Au début du mois de février 2022, le Mémorial de la Shoah proposait un très beau film-documentaire réalisé par Henry Colomer susceptible d’ouvrir des perspectives intéressantes pour tout enseignant travaillant avec ses élèves sur la problématique mémorielle.

Le point de départ de la réflexion vient au réalisateur après avoir pris connaissance du destin tragique d’un jeune malien de 15 ans retrouvé noyé, son carnet scolaire cousu sur ses vêtements, comme un talisman auquel il se raccrochait. Ce détail, émouvant, lui donne envie de déplier le certificat d’études primaires de son père délivré en 1941. Que disent ces talismans que chacun conserve ?  Huit intervenants viennent raconter leur histoire.

Henry Colomer

Six personnes ont été invitées par Henry Colomer pour raconter « leurs » talismans : la psychanalyste Françoise Davoine ouvre, suivie d’Arlette Farge, historienne, spécialiste du dix-huitième siècle, et de Batia Baum qui enseigne et traduit le yiddish. Puis viennent Jacques Fraenkel, exécuteur littéraire de Robert Desnos, la traductrice Sophie Benech et enfin, Llibert Tarrago, écrivain et traducteur depuis le catalan, fils Joan Tarragó, « le bibliothécaire de Mauthausen » qui parvient à sauver dans l’univers concentrationnaire environ 200 ouvrages qui ont permis durant quelques instants aux déportés de s’échapper mentalement de l’Enfer dans lequel ils avaient été précipités. Entre chaque témoignage, Henry Colomer interroge de son côté la mémoire de son père et de sa mère à travers des photos et des témoignages qu’il a conservé au fil du temps.

 

Capture d’écran

 

Chaque récit se présente comme un pont jeté entre les périodes et les tragédies, celles allant des ravages de la Guerre de Trente ans via les toiles de Fabritius, aux charniers de l’ex-Yougoslavie, de la Seconde Guerre mondiale passant du maquis aux ghettos avec le recueil de chansons françaises d’Henri Davenson présenté par Françoise Davoine et l’évocation de la langue interdite, du silence évoqué dans les berceuses et l’absence de parole de celui qui est revenu des camps pour Batia Baum.

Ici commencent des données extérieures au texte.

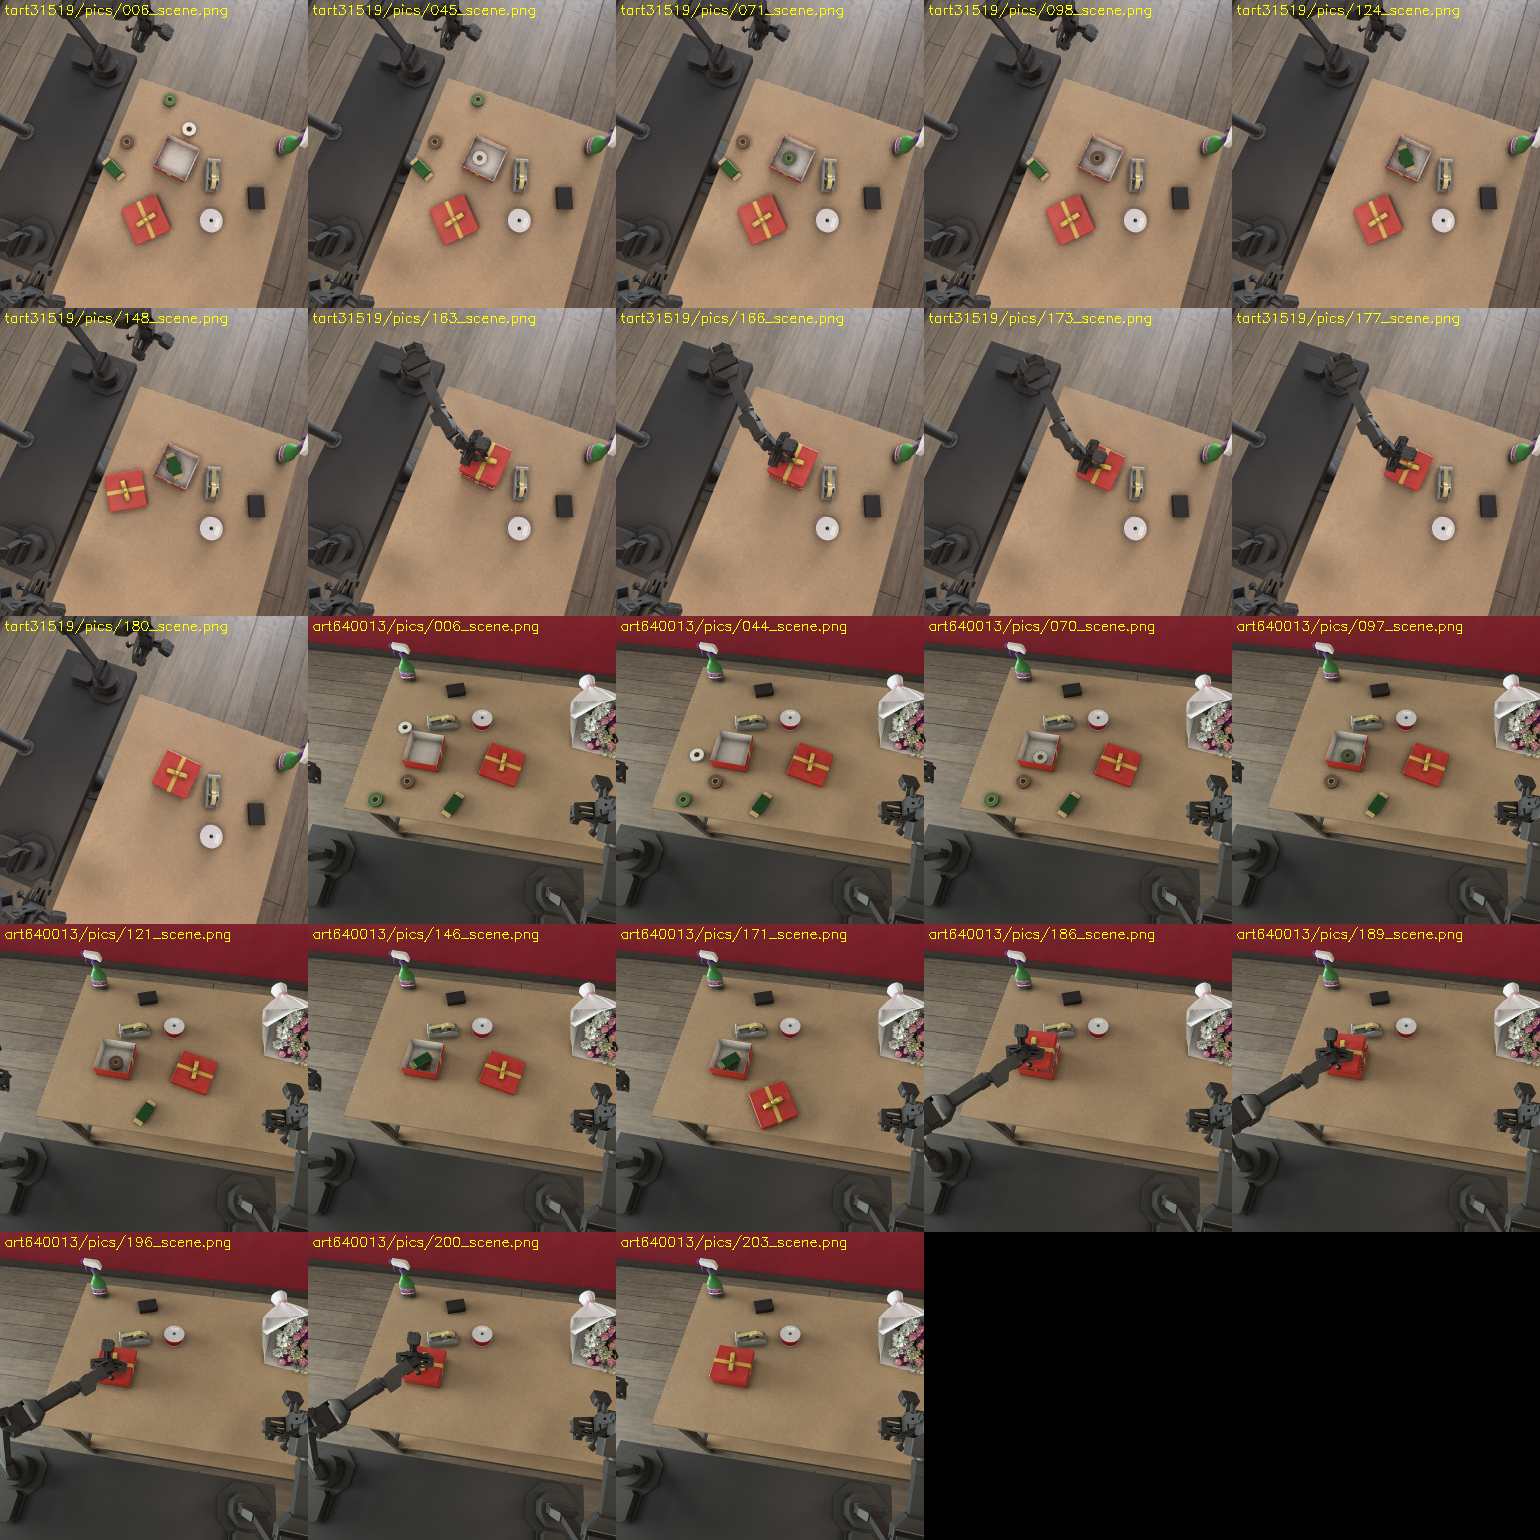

Dans ces divers contextes, le livre révèle au fur et à mesure sa dimension salvatrice, que ce soit le papier qui sert à soigner, évoqué par Larrey, chirurgien de la Grande Armée napoléonienne à celui qui est brûlé pour ne pas mourir de froid durant la guerre. L’importance de la poésie revient comme un élément récurrent dans plusieurs témoignages dont celui de Jean Samuel, « Piccolo », qui racontait au réalisateur en 1990 comment Primo Levi lui avait appris l’italien à partir de vers de l’Enfer de Dante.

Ce film interroge la mémoire et l’histoire de chacun mais aussi le travail de l’historien(ne) comme le montre la participation d’Arlette Farge, qui partage avec nous son « goût de l’archive » au travers des manuscrits sous forme de petits billets retrouvés dans les poches ou cousus sur les vêtements d’individus retrouvés noyés, traces infimes en général indéchiffrables et gardant leur mystère pour l’historien(ne) tout en traduisant un espoir personnel, car c’est bien aussi l’espoir qui accompagne chacun des récits choisis par Henry Colomer.

Capture d’écran

 

Ce film poignant à bien des égards, permet de mettre en relief « des petits riens qui valent pour le tout » et amène le spectateur à s’interroger sur sa propre histoire. En noir et blanc, il se distingue par sa sobriété et l’émotion palpable qui se dégage grâce à une écriture maîtrisée et soignée, celle du réalisateur.

Henry Colomer a reçu le prix Georges Duby du documentaire historique en 2022 lors des derniers rendez-vous de l’histoire de Blois.

À ces titres divers, il saura trouver sa place dans les projets pédagogiques alliant les thématiques liées à  l’histoire et au français.